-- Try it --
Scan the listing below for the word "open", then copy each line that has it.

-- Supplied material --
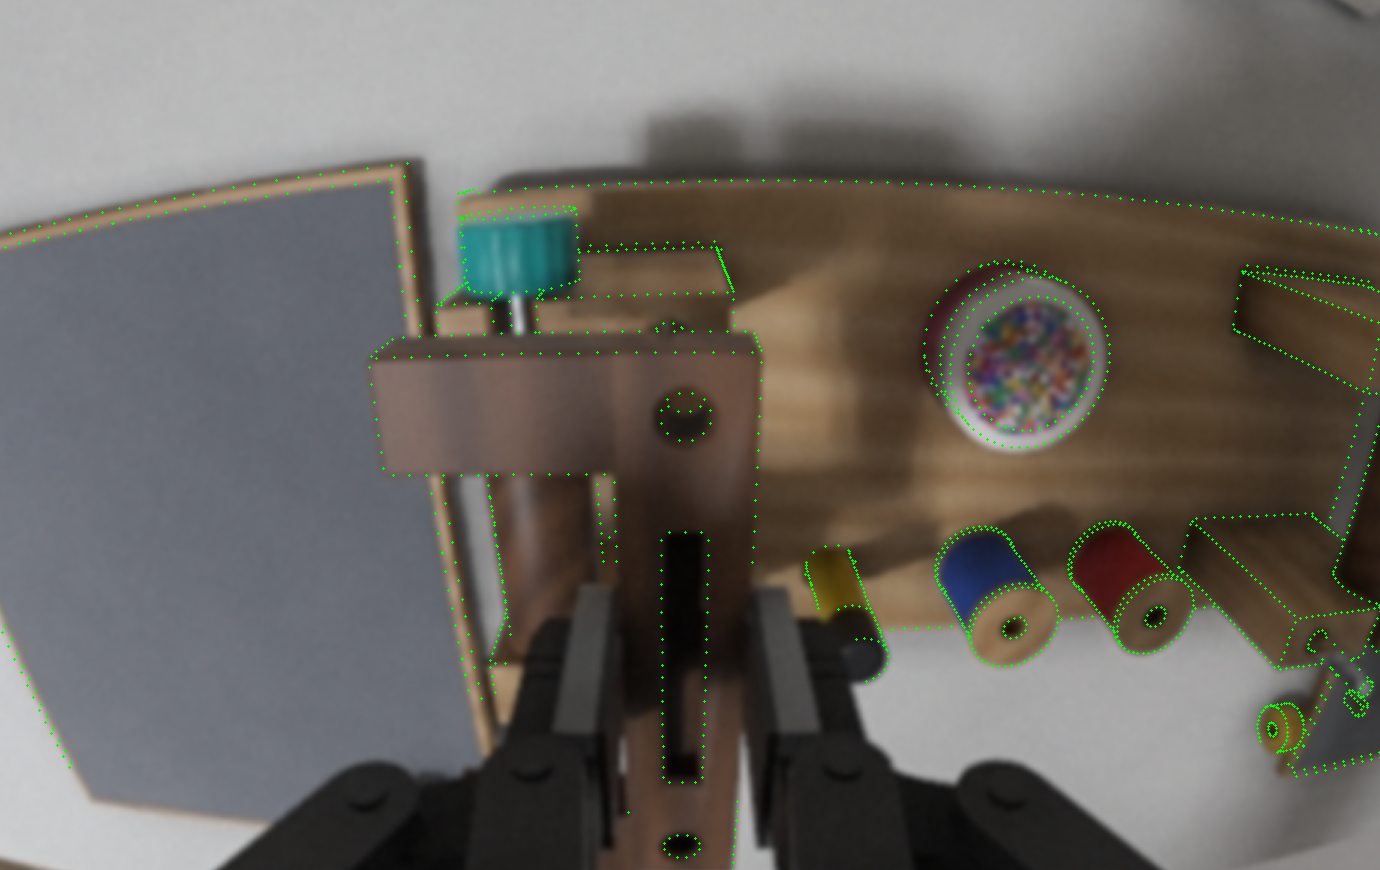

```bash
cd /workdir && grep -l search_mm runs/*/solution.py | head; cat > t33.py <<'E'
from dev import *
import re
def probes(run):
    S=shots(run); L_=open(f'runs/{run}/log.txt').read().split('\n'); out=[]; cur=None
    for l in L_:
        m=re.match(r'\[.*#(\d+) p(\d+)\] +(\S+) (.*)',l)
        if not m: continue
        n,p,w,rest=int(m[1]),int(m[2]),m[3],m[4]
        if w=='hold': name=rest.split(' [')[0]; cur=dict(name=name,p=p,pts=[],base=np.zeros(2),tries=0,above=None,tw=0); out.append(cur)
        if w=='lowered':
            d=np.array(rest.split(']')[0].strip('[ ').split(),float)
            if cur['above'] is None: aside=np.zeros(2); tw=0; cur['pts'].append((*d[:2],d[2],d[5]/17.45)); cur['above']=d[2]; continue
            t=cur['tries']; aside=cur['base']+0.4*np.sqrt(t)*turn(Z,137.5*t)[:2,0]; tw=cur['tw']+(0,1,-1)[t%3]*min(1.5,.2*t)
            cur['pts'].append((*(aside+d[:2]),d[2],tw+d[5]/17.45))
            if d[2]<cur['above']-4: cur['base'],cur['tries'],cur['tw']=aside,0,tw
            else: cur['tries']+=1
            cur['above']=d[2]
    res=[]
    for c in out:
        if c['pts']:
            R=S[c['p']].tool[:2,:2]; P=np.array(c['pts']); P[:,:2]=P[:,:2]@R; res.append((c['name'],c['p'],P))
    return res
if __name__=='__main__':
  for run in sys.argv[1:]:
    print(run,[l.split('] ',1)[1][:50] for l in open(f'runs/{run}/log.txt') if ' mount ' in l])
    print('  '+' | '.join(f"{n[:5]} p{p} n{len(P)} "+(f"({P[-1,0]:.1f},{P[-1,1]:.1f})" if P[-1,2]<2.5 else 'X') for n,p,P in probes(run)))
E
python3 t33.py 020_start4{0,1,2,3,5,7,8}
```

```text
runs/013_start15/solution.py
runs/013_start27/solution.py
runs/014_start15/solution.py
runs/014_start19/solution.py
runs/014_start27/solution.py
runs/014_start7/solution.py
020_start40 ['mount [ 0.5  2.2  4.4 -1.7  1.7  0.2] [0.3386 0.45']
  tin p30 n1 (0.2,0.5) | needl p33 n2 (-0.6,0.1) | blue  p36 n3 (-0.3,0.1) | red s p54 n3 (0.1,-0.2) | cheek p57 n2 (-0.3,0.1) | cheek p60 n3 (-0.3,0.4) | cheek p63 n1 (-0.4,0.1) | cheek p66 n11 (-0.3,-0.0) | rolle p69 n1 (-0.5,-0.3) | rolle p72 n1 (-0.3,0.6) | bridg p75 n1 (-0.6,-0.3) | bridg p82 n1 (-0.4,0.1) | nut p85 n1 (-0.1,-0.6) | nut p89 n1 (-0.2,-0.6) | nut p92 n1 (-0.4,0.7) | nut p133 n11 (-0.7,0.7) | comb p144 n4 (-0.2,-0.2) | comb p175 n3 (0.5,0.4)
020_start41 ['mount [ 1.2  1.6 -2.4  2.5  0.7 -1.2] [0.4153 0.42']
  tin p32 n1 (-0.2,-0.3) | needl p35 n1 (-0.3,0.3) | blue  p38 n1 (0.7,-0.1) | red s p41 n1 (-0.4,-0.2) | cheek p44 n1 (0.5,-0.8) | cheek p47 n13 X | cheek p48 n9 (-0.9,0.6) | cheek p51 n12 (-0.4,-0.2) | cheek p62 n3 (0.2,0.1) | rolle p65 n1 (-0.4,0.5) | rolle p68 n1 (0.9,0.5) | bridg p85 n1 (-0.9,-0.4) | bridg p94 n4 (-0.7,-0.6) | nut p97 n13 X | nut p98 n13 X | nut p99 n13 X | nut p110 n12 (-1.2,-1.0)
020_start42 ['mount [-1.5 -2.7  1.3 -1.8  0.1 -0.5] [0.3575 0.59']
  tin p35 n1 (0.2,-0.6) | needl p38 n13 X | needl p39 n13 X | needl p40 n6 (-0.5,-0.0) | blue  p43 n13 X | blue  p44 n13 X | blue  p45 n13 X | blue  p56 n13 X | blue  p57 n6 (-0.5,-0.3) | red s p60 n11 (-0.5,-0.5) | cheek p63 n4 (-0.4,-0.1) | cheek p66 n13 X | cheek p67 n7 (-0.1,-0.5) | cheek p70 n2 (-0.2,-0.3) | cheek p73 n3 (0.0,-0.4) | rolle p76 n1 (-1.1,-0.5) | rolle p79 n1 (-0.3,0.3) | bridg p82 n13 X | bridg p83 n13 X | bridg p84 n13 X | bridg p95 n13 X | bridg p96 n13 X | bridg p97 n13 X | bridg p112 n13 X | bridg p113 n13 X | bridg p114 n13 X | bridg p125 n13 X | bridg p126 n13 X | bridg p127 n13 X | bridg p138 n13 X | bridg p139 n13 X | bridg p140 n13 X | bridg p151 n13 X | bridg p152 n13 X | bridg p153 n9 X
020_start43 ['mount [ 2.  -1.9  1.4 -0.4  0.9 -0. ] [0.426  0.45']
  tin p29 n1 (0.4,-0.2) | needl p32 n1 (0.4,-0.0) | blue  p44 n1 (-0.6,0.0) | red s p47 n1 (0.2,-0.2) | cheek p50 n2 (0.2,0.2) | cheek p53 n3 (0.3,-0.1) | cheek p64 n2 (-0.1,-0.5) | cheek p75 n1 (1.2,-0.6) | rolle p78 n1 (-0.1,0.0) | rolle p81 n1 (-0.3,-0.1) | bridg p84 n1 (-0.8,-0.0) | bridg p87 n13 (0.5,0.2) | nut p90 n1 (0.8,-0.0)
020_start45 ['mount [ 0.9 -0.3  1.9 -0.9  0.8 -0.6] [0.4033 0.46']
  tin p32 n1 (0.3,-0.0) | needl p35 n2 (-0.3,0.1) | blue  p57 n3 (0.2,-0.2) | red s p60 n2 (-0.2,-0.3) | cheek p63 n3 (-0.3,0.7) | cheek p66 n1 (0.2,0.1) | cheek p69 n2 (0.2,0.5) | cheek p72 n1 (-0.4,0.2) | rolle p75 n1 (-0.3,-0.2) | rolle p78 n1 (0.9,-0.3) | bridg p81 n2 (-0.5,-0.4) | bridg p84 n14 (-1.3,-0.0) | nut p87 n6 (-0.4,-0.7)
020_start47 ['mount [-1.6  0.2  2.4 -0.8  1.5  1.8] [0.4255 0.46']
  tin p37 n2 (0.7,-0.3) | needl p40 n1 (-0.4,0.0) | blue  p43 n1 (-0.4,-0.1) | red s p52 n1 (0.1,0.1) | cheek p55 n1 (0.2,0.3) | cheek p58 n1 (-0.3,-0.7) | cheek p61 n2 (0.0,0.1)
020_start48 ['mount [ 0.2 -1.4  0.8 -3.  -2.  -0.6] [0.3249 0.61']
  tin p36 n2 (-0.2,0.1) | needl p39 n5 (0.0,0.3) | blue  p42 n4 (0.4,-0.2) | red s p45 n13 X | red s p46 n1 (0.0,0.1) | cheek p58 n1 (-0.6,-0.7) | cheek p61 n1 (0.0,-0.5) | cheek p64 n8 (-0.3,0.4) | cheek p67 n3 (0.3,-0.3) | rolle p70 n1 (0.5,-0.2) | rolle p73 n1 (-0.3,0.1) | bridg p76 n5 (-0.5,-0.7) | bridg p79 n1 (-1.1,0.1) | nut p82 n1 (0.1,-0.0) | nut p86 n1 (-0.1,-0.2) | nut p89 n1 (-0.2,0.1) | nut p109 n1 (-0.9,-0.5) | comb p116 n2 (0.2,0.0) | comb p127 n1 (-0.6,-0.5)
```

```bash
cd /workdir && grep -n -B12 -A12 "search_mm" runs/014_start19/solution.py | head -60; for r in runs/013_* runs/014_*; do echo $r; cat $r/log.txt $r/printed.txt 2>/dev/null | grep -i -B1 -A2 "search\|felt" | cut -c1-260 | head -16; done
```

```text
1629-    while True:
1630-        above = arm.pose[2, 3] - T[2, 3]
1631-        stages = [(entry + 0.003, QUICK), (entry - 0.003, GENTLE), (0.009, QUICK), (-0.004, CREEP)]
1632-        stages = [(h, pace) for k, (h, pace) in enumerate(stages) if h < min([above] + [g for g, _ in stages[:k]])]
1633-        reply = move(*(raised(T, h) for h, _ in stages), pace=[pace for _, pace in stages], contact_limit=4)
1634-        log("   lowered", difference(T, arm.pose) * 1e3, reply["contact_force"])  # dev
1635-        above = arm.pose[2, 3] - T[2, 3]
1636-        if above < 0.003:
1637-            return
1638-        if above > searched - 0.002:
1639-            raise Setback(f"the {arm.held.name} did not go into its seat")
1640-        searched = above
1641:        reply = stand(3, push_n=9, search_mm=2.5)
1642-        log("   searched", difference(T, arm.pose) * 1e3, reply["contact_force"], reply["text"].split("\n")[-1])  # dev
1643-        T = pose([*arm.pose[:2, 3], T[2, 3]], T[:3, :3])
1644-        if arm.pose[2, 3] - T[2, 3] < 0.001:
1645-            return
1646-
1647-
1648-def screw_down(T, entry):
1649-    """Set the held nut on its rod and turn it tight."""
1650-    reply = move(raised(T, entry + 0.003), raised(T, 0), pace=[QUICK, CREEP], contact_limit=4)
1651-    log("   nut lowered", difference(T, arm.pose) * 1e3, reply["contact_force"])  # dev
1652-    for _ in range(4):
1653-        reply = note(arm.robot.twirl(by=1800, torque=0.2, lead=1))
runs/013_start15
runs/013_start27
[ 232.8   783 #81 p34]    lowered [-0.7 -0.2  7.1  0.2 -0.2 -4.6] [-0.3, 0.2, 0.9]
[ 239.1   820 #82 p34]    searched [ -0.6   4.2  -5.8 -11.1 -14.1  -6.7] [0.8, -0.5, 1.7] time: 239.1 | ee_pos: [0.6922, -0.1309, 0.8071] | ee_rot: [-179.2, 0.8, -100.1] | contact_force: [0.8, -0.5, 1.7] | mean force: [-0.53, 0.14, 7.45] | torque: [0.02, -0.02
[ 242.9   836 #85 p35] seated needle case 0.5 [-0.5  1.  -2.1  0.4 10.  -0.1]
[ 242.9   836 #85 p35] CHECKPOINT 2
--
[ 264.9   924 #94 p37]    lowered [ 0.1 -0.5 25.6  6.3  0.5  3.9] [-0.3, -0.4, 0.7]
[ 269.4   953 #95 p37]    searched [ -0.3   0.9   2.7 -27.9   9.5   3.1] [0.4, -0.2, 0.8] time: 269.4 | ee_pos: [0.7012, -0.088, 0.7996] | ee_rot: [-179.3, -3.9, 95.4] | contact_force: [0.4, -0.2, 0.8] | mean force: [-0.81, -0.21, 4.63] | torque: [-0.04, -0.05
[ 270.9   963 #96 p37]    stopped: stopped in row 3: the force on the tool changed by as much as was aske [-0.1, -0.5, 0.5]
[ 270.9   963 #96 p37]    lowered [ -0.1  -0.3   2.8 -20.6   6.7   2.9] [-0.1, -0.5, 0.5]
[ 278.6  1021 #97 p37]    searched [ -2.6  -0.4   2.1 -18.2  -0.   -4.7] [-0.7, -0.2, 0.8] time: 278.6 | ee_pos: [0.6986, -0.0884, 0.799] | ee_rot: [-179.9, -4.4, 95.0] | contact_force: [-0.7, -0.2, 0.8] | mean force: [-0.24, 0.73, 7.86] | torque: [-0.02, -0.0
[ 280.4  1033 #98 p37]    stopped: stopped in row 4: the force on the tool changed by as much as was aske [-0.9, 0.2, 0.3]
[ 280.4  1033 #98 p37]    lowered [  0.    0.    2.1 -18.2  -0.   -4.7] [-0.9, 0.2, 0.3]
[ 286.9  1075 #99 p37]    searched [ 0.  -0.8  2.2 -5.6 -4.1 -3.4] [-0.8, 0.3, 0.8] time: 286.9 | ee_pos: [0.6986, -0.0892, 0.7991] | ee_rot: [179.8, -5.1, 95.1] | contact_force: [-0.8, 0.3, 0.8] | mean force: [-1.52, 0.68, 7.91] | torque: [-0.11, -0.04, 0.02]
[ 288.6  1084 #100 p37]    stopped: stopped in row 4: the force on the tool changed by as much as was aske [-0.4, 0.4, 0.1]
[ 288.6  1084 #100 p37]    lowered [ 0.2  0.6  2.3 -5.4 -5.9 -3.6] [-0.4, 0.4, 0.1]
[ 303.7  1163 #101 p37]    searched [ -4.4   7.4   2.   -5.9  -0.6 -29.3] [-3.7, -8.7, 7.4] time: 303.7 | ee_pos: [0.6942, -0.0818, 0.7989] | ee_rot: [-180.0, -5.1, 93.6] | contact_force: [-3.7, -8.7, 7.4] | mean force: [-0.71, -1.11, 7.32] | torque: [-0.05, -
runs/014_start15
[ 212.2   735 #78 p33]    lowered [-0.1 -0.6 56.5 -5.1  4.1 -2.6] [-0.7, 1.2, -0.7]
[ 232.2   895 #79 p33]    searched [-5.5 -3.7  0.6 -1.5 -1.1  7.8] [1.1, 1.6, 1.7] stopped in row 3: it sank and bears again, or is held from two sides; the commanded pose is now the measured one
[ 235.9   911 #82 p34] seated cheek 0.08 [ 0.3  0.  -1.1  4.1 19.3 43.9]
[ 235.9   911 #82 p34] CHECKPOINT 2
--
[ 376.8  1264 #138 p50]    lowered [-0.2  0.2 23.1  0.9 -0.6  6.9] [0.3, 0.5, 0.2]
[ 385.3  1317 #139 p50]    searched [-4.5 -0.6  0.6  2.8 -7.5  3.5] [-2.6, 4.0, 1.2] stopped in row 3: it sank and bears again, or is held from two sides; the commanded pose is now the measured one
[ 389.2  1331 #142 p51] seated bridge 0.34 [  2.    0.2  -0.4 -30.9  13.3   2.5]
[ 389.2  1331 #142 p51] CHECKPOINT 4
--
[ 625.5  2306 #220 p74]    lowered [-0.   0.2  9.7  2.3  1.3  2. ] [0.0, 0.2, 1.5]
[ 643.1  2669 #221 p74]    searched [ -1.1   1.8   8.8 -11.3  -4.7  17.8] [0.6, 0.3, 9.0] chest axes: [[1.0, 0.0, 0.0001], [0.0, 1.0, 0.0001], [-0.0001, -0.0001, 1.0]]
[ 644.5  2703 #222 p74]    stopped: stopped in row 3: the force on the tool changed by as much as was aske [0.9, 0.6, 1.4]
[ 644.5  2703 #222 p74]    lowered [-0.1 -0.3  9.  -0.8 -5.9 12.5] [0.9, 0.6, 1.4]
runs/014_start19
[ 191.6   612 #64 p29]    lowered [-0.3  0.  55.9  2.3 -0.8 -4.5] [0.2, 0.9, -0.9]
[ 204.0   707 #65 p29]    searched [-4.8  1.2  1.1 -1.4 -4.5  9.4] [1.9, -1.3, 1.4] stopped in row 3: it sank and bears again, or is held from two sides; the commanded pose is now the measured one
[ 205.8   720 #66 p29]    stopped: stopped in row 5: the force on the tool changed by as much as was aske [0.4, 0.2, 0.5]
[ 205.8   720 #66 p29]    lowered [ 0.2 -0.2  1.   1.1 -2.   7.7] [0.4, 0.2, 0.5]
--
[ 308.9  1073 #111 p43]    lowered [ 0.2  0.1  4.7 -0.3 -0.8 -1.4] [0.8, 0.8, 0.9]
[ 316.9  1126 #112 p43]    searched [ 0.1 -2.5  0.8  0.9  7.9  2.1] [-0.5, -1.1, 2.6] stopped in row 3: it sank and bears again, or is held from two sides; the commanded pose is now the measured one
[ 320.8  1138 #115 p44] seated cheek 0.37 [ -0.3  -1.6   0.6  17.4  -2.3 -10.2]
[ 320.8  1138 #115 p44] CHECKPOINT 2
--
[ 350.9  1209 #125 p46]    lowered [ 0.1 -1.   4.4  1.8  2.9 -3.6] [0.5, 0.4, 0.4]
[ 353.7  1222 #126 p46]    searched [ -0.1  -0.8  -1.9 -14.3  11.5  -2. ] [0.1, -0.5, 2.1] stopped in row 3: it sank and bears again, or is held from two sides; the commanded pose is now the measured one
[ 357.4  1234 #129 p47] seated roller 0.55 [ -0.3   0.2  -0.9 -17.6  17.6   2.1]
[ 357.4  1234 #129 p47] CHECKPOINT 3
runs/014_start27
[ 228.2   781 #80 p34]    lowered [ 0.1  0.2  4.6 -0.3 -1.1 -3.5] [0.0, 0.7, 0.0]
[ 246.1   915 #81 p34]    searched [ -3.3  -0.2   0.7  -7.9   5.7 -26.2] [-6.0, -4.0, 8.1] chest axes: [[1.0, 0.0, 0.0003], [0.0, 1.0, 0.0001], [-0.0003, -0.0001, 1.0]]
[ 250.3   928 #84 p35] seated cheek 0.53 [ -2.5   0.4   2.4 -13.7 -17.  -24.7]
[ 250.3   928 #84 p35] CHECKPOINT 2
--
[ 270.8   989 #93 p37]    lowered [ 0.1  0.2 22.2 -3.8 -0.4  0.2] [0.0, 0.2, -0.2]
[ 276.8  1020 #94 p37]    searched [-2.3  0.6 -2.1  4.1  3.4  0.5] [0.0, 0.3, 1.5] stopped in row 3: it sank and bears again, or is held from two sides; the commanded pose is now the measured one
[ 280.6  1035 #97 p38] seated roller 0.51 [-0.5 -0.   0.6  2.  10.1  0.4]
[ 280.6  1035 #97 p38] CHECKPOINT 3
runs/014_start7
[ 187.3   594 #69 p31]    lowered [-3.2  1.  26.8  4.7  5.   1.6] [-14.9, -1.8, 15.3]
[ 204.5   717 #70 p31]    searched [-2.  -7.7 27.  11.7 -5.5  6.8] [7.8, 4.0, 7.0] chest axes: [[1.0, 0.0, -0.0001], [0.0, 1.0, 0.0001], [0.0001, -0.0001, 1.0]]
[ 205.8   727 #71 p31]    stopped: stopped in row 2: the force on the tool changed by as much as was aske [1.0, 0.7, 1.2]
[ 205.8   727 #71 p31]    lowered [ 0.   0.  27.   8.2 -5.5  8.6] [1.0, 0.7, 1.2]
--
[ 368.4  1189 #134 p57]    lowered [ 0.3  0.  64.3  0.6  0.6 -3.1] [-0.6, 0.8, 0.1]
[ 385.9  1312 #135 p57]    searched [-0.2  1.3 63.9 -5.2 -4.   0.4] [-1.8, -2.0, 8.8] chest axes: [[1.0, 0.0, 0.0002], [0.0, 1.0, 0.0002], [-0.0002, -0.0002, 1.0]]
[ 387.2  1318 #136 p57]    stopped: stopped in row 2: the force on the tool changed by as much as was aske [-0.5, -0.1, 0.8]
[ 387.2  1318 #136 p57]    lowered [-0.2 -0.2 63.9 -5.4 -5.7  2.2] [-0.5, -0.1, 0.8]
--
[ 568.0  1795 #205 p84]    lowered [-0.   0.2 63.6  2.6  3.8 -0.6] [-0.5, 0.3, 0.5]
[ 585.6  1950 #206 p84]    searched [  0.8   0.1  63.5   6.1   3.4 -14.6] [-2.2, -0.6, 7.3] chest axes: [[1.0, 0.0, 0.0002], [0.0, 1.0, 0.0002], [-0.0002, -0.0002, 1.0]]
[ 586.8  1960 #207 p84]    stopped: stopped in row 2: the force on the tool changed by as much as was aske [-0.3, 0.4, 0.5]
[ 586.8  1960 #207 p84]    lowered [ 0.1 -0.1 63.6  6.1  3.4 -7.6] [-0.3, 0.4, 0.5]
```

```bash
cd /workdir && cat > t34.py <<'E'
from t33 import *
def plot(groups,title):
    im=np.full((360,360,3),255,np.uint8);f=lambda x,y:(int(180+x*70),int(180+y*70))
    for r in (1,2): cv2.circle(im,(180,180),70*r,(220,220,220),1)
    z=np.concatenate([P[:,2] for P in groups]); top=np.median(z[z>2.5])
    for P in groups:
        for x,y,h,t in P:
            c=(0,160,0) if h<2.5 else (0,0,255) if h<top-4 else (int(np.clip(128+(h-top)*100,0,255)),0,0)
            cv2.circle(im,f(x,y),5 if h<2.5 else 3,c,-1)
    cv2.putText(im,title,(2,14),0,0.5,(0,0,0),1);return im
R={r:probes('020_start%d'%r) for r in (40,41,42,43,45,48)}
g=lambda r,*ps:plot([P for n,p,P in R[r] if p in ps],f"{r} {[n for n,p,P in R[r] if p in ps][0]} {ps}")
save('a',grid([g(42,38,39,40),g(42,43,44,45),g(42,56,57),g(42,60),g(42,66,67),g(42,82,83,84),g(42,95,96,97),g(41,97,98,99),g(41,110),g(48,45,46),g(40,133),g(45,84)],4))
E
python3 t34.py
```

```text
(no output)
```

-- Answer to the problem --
    S=shots(run); L_=open(f'runs/{run}/log.txt').read().split('\n'); out=[]; cur=None
    print(run,[l.split('] ',1)[1][:50] for l in open(f'runs/{run}/log.txt') if ' mount ' in l])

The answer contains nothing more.